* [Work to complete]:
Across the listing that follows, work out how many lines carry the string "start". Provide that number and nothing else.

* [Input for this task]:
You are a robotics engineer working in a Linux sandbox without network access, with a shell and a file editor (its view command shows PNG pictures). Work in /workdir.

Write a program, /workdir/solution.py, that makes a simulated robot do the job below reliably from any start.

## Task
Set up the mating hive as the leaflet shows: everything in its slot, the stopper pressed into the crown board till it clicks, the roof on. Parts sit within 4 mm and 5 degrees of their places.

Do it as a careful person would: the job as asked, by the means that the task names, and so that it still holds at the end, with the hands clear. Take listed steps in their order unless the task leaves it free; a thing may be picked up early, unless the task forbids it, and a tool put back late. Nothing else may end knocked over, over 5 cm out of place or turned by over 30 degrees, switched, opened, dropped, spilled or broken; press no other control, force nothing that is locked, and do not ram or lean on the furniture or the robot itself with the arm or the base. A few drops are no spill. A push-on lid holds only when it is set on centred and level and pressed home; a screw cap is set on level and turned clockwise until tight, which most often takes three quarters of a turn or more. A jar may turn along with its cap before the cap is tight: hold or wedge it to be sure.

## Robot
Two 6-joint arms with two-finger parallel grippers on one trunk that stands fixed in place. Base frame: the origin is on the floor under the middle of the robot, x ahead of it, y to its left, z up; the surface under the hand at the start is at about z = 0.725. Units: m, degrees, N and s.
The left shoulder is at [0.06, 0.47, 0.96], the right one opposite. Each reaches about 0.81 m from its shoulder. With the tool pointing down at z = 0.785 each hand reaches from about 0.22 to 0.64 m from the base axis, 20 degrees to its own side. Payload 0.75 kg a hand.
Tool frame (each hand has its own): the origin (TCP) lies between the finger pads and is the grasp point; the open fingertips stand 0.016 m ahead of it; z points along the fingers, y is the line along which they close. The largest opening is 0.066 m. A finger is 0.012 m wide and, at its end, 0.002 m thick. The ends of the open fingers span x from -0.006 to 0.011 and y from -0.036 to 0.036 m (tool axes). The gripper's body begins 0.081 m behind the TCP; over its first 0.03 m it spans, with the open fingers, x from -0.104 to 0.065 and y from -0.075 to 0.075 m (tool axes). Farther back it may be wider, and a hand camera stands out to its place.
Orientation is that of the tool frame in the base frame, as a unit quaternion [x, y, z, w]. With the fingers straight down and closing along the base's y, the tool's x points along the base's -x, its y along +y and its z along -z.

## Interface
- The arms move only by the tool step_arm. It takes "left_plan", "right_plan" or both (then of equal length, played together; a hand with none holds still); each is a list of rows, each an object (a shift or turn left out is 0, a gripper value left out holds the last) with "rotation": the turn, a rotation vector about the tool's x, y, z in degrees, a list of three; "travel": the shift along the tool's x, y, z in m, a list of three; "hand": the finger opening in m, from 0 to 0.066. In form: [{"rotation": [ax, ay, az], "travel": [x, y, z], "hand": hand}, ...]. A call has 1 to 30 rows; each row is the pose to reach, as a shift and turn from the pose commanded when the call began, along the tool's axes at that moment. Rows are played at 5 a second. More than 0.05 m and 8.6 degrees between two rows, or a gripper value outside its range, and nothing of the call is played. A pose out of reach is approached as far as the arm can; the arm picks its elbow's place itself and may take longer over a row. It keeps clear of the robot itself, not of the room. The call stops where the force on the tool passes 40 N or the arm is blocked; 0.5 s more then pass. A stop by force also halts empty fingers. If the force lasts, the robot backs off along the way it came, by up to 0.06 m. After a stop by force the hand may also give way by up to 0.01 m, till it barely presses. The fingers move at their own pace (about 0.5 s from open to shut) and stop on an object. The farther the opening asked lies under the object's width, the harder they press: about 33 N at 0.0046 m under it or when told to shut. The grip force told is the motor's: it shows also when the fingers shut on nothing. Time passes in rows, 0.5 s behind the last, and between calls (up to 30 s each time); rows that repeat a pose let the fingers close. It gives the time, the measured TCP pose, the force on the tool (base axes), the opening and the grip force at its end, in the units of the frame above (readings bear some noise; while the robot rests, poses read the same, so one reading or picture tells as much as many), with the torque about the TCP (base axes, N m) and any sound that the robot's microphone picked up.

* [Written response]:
2